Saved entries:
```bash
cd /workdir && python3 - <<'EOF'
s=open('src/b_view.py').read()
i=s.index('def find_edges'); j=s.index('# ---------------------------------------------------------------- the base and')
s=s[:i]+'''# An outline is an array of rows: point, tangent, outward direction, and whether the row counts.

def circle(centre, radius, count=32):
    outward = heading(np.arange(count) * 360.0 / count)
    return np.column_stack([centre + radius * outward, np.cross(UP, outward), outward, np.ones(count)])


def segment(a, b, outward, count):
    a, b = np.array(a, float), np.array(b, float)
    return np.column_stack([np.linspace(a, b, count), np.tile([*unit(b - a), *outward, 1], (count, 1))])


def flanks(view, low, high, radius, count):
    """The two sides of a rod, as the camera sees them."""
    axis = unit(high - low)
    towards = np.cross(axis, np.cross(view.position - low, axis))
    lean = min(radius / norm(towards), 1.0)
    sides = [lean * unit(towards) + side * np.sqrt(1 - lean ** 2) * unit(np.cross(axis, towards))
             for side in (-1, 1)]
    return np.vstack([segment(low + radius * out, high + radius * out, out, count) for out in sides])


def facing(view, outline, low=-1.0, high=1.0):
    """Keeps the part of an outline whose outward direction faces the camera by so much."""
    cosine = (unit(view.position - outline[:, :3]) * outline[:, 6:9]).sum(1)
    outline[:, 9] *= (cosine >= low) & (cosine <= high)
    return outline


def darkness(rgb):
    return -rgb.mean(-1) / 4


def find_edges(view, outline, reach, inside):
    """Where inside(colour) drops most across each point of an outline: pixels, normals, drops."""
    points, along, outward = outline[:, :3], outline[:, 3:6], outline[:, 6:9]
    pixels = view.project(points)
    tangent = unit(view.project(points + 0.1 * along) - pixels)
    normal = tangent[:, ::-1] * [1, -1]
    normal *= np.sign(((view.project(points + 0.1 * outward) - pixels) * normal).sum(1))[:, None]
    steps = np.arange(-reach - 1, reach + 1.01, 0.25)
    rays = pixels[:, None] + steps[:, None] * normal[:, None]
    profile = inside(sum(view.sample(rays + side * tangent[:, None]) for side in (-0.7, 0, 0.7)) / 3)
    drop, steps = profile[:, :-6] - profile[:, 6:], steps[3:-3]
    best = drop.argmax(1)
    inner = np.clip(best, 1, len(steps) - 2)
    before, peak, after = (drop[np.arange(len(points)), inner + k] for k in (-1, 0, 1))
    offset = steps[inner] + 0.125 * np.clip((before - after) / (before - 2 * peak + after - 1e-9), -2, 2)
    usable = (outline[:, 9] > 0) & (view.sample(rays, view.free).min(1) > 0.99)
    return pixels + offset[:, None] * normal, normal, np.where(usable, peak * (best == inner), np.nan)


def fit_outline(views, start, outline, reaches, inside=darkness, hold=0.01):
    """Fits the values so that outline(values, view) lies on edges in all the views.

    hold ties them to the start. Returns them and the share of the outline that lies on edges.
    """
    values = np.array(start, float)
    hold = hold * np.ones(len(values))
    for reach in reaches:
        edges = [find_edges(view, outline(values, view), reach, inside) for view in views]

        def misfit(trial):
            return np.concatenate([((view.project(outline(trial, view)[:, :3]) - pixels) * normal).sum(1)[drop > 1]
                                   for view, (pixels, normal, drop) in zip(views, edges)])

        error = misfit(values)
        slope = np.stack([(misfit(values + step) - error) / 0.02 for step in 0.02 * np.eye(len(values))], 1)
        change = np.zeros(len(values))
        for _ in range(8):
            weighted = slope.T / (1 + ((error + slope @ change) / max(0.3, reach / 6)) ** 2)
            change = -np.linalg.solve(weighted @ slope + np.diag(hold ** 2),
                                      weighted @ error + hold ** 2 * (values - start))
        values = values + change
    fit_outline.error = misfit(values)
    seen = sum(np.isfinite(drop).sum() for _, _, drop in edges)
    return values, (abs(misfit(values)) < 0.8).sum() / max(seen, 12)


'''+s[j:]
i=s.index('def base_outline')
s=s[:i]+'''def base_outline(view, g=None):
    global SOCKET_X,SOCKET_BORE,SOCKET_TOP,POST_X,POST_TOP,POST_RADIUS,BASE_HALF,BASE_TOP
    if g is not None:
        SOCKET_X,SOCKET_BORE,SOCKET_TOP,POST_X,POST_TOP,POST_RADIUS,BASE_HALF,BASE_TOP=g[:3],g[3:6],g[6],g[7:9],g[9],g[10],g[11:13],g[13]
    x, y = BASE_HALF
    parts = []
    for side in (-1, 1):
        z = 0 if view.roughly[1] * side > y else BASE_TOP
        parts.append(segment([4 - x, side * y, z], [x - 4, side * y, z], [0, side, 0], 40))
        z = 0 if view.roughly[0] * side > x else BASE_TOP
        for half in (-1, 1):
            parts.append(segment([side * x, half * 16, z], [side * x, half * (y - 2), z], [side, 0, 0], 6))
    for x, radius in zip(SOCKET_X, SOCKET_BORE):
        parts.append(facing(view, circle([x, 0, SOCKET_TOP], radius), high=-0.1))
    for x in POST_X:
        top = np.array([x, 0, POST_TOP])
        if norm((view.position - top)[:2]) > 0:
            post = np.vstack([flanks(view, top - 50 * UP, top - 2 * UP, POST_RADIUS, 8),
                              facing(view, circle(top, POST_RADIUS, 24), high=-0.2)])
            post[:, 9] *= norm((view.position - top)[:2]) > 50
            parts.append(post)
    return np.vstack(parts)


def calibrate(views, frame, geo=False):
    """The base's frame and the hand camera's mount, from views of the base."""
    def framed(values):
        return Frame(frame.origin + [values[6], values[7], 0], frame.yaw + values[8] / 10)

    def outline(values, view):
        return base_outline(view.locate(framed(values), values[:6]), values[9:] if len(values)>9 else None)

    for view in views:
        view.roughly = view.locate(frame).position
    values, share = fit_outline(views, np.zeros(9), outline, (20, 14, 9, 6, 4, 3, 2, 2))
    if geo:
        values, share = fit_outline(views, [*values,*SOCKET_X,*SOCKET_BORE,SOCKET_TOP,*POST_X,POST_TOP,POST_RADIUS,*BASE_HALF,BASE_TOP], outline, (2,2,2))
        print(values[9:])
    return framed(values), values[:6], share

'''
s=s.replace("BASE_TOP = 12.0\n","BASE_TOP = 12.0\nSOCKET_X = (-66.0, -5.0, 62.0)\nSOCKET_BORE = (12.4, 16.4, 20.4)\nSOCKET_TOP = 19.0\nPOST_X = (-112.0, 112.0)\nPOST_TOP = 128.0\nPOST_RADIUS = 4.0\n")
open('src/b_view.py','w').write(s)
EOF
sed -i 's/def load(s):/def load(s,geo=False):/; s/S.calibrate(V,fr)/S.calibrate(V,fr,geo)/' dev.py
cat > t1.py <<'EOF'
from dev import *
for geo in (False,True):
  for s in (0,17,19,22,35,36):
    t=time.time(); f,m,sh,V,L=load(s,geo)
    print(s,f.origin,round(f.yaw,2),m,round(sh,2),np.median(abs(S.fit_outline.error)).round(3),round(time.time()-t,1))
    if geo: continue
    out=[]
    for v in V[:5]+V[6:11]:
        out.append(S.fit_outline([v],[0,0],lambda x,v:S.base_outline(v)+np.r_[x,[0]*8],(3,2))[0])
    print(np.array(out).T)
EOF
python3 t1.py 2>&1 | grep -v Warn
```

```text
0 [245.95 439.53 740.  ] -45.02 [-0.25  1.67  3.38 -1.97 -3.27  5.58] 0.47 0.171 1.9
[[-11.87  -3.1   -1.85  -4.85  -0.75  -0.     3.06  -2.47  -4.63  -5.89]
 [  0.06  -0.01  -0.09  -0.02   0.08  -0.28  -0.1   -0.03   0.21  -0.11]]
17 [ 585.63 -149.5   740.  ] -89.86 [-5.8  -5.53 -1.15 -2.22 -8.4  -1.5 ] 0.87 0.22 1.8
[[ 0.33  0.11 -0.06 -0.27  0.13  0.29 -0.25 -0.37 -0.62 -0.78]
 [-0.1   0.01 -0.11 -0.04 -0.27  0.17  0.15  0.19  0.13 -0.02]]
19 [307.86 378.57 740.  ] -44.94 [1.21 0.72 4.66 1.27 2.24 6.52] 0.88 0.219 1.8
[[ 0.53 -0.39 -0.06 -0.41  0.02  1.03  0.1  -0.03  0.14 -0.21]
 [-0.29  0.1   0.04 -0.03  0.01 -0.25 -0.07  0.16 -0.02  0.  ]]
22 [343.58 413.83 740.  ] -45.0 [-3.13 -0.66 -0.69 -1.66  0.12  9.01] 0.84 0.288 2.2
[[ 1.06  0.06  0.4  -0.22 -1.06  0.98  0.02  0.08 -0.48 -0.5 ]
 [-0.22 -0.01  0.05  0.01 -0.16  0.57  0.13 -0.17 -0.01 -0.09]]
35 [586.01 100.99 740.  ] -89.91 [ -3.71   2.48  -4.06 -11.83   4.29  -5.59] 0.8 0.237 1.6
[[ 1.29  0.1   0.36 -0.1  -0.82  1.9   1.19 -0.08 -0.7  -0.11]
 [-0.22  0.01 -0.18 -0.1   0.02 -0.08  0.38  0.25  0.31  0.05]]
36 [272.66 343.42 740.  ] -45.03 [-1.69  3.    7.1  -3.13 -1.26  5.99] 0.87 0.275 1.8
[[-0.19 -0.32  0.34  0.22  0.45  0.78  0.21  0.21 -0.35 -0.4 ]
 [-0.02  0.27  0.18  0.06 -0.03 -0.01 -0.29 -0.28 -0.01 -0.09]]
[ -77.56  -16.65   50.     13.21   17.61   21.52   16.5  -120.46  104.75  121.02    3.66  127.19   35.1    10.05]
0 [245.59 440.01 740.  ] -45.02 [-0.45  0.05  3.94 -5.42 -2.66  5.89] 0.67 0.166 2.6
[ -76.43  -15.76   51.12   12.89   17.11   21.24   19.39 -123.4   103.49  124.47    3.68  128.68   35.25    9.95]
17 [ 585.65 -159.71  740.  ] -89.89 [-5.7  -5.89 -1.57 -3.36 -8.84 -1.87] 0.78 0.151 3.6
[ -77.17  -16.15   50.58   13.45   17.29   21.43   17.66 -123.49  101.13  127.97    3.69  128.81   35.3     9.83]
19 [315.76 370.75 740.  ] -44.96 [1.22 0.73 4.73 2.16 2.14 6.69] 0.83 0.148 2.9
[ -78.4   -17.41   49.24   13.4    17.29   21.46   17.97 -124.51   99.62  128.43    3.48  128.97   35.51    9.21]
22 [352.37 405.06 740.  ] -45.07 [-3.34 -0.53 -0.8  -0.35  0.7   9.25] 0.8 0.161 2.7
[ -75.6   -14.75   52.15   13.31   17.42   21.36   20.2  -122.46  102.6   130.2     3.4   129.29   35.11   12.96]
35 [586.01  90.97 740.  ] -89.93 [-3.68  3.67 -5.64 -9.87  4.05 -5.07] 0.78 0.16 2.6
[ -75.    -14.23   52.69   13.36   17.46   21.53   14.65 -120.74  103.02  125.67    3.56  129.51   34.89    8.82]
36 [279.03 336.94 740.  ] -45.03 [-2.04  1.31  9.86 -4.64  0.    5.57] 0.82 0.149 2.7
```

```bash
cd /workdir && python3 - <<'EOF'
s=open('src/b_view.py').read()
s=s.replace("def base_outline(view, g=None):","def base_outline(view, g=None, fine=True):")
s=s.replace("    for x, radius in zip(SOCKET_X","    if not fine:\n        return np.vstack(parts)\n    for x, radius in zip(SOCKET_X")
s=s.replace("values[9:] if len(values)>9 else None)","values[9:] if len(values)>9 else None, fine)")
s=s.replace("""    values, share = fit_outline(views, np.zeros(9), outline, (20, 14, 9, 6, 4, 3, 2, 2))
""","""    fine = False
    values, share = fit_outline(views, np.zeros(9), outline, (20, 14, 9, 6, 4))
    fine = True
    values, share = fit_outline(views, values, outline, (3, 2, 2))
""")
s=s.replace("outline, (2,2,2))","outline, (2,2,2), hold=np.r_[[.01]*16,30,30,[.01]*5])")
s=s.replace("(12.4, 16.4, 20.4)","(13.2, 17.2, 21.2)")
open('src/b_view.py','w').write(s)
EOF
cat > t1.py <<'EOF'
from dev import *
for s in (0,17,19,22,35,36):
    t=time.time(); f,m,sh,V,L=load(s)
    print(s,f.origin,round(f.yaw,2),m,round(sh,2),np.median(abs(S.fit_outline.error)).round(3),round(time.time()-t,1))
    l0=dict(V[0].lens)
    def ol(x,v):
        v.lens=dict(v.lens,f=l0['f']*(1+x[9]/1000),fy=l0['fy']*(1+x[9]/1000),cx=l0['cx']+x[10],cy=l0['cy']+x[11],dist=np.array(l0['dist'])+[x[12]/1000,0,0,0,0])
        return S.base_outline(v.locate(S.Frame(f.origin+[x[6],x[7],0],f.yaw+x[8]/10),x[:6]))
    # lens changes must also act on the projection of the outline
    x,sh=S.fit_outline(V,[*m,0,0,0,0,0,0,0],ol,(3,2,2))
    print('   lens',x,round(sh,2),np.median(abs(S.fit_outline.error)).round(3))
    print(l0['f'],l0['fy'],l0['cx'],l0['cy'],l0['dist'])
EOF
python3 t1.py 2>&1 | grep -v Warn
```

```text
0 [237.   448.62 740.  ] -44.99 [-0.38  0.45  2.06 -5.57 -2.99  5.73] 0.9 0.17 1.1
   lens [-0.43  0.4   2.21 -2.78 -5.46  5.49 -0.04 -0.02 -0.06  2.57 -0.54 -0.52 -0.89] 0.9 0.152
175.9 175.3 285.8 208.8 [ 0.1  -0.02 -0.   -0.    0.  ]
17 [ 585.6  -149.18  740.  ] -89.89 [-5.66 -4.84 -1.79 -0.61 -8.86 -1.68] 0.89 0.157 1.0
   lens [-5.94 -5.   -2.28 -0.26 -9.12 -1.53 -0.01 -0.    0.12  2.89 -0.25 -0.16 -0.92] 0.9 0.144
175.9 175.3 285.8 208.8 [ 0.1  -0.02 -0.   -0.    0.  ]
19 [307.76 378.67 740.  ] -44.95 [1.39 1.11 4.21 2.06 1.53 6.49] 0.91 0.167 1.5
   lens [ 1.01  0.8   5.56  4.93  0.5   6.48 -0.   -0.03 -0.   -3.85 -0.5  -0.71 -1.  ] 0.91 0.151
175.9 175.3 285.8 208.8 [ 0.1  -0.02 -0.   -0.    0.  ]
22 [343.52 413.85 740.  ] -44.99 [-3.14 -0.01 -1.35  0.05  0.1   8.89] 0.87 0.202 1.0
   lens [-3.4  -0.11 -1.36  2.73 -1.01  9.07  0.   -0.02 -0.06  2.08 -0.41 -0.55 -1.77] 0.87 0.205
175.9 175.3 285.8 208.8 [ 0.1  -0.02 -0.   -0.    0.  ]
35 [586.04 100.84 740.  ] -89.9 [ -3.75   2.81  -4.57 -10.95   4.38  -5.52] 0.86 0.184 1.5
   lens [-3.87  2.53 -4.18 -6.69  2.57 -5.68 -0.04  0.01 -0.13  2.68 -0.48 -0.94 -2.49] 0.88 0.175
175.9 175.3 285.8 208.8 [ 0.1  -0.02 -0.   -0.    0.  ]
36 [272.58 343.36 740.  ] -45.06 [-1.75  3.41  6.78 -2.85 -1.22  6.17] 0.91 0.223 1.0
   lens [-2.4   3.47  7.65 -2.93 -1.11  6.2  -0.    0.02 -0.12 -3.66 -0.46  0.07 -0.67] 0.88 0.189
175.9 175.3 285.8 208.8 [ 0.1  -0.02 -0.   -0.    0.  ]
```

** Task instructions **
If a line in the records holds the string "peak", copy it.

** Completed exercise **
    before, peak, after = (drop[np.arange(len(points)), inner + k] for k in (-1, 0, 1))
    offset = steps[inner] + 0.125 * np.clip((before - after) / (before - 2 * peak + after - 1e-9), -2, 2)
    return pixels + offset[:, None] * normal, normal, np.where(usable, peak * (best == inner), np.nan)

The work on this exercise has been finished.